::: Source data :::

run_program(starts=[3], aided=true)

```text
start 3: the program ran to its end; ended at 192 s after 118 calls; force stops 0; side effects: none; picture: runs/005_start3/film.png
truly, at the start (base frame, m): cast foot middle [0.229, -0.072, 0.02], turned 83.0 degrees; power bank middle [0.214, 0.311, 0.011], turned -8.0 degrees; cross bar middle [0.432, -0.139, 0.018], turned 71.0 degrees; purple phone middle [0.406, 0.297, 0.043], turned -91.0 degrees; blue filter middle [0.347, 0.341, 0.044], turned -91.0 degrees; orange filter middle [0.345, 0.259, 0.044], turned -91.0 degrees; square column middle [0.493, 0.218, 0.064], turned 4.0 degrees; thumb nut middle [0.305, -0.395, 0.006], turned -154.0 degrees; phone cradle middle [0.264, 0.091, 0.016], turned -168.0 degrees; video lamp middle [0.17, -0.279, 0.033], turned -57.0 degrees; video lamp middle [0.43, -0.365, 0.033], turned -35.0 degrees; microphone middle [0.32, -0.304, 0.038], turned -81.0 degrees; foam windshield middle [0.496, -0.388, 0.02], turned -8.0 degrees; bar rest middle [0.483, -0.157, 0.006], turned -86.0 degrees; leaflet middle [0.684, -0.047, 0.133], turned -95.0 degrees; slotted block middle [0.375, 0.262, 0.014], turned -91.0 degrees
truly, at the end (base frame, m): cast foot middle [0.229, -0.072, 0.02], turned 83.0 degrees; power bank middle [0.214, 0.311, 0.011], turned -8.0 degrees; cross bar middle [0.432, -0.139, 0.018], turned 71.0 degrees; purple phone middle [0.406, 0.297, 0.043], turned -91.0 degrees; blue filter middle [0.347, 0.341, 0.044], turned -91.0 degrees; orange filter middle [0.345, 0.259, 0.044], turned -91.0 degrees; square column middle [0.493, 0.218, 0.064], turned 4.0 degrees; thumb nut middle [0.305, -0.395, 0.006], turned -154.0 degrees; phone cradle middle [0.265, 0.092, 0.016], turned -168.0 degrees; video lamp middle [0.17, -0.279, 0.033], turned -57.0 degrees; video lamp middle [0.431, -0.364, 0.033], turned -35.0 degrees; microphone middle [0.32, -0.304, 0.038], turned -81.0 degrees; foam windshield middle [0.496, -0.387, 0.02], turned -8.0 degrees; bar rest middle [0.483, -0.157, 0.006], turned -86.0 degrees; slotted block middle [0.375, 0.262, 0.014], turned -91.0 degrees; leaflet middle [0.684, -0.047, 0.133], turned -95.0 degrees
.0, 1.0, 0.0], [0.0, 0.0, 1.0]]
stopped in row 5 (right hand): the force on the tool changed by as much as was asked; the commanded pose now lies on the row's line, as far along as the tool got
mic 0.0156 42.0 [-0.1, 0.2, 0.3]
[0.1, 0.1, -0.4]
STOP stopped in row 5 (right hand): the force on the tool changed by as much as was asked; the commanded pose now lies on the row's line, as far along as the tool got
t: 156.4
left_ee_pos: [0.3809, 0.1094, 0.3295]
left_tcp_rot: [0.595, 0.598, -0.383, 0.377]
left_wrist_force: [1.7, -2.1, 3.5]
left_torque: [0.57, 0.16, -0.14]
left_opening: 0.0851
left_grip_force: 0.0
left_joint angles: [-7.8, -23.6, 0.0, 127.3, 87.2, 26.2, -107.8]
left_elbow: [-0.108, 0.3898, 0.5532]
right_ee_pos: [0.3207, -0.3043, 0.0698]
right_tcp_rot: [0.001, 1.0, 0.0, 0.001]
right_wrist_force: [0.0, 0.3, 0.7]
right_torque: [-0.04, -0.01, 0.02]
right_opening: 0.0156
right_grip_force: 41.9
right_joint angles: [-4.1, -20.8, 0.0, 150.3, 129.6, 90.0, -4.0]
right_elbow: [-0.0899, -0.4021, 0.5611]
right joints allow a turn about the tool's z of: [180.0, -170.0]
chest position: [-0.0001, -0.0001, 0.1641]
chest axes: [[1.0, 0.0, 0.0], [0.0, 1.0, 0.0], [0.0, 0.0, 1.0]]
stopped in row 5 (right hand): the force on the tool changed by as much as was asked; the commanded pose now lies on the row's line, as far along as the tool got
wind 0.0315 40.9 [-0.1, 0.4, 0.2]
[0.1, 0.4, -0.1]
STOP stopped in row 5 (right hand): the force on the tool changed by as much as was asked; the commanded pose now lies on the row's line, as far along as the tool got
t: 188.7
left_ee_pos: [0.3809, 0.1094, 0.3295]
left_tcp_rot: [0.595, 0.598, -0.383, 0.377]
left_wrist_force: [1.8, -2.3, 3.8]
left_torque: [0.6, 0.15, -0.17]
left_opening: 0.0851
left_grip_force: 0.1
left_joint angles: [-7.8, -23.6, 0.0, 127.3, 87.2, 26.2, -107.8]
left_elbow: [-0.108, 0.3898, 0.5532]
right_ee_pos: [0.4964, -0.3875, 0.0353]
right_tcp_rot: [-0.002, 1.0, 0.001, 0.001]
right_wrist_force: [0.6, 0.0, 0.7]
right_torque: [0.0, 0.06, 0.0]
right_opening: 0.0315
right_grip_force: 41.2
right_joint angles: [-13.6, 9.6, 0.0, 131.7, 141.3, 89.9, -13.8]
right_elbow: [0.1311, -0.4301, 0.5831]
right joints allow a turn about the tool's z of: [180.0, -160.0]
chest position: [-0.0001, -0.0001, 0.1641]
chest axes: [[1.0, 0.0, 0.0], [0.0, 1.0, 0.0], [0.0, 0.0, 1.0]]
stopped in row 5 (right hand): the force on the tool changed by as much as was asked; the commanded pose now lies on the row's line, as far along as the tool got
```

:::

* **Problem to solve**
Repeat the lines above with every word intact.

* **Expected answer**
run_program(starts=[3], aided=true)

```text
start 3: the program ran to its end; ended at 192 s after 118 calls; force stops 0; side effects: none; picture: runs/005_start3/film.png
truly, at the start (base frame, m): cast foot middle [0.229, -0.072, 0.02], turned 83.0 degrees; power bank middle [0.214, 0.311, 0.011], turned -8.0 degrees; cross bar middle [0.432, -0.139, 0.018], turned 71.0 degrees; purple phone middle [0.406, 0.297, 0.043], turned -91.0 degrees; blue filter middle [0.347, 0.341, 0.044], turned -91.0 degrees; orange filter middle [0.345, 0.259, 0.044], turned -91.0 degrees; square column middle [0.493, 0.218, 0.064], turned 4.0 degrees; thumb nut middle [0.305, -0.395, 0.006], turned -154.0 degrees; phone cradle middle [0.264, 0.091, 0.016], turned -168.0 degrees; video lamp middle [0.17, -0.279, 0.033], turned -57.0 degrees; video lamp middle [0.43, -0.365, 0.033], turned -35.0 degrees; microphone middle [0.32, -0.304, 0.038], turned -81.0 degrees; foam windshield middle [0.496, -0.388, 0.02], turned -8.0 degrees; bar rest middle [0.483, -0.157, 0.006], turned -86.0 degrees; leaflet middle [0.684, -0.047, 0.133], turned -95.0 degrees; slotted block middle [0.375, 0.262, 0.014], turned -91.0 degrees
truly, at the end (base frame, m): cast foot middle [0.229, -0.072, 0.02], turned 83.0 degrees; power bank middle [0.214, 0.311, 0.011], turned -8.0 degrees; cross bar middle [0.432, -0.139, 0.018], turned 71.0 degrees; purple phone middle [0.406, 0.297, 0.043], turned -91.0 degrees; blue filter middle [0.347, 0.341, 0.044], turned -91.0 degrees; orange filter middle [0.345, 0.259, 0.044], turned -91.0 degrees; square column middle [0.493, 0.218, 0.064], turned 4.0 degrees; thumb nut middle [0.305, -0.395, 0.006], turned -154.0 degrees; phone cradle middle [0.265, 0.092, 0.016], turned -168.0 degrees; video lamp middle [0.17, -0.279, 0.033], turned -57.0 degrees; video lamp middle [0.431, -0.364, 0.033], turned -35.0 degrees; microphone middle [0.32, -0.304, 0.038], turned -81.0 degrees; foam windshield middle [0.496, -0.387, 0.02], turned -8.0 degrees; bar rest middle [0.483, -0.157, 0.006], turned -86.0 degrees; slotted block middle [0.375, 0.262, 0.014], turned -91.0 degrees; leaflet middle [0.684, -0.047, 0.133], turned -95.0 degrees
.0, 1.0, 0.0], [0.0, 0.0, 1.0]]
stopped in row 5 (right hand): the force on the tool changed by as much as was asked; the commanded pose now lies on the row's line, as far along as the tool got
mic 0.0156 42.0 [-0.1, 0.2, 0.3]
[0.1, 0.1, -0.4]
STOP stopped in row 5 (right hand): the force on the tool changed by as much as was asked; the commanded pose now lies on the row's line, as far along as the tool got
t: 156.4
left_ee_pos: [0.3809, 0.1094, 0.3295]
left_tcp_rot: [0.595, 0.598, -0.383, 0.377]
left_wrist_force: [1.7, -2.1, 3.5]
left_torque: [0.57, 0.16, -0.14]
left_opening: 0.0851
left_grip_force: 0.0
left_joint angles: [-7.8, -23.6, 0.0, 127.3, 87.2, 26.2, -107.8]
left_elbow: [-0.108, 0.3898, 0.5532]
right_ee_pos: [0.3207, -0.3043, 0.0698]
right_tcp_rot: [0.001, 1.0, 0.0, 0.001]
right_wrist_force: [0.0, 0.3, 0.7]
right_torque: [-0.04, -0.01, 0.02]
right_opening: 0.0156
right_grip_force: 41.9
right_joint angles: [-4.1, -20.8, 0.0, 150.3, 129.6, 90.0, -4.0]
right_elbow: [-0.0899, -0.4021, 0.5611]
right joints allow a turn about the tool's z of: [180.0, -170.0]
chest position: [-0.0001, -0.0001, 0.1641]
chest axes: [[1.0, 0.0, 0.0], [0.0, 1.0, 0.0], [0.0, 0.0, 1.0]]
stopped in row 5 (right hand): the force on the tool changed by as much as was asked; the commanded pose now lies on the row's line, as far along as the tool got
wind 0.0315 40.9 [-0.1, 0.4, 0.2]
[0.1, 0.4, -0.1]
STOP stopped in row 5 (right hand): the force on the tool changed by as much as was asked; the commanded pose now lies on the row's line, as far along as the tool got
t: 188.7
left_ee_pos: [0.3809, 0.1094, 0.3295]
left_tcp_rot: [0.595, 0.598, -0.383, 0.377]
left_wrist_force: [1.8, -2.3, 3.8]
left_torque: [0.6, 0.15, -0.17]
left_opening: 0.0851
left_grip_force: 0.1
left_joint angles: [-7.8, -23.6, 0.0, 127.3, 87.2, 26.2, -107.8]
left_elbow: [-0.108, 0.3898, 0.5532]
right_ee_pos: [0.4964, -0.3875, 0.0353]
right_tcp_rot: [-0.002, 1.0, 0.001, 0.001]
right_wrist_force: [0.6, 0.0, 0.7]
right_torque: [0.0, 0.06, 0.0]
right_opening: 0.0315
right_grip_force: 41.2
right_joint angles: [-13.6, 9.6, 0.0, 131.7, 141.3, 89.9, -13.8]
right_elbow: [0.1311, -0.4301, 0.5831]
right joints allow a turn about the tool's z of: [180.0, -160.0]
chest position: [-0.0001, -0.0001, 0.1641]
chest axes: [[1.0, 0.0, 0.0], [0.0, 1.0, 0.0], [0.0, 0.0, 1.0]]
stopped in row 5 (right hand): the force on the tool changed by as much as was asked; the commanded pose now lies on the row's line, as far along as the tool got
```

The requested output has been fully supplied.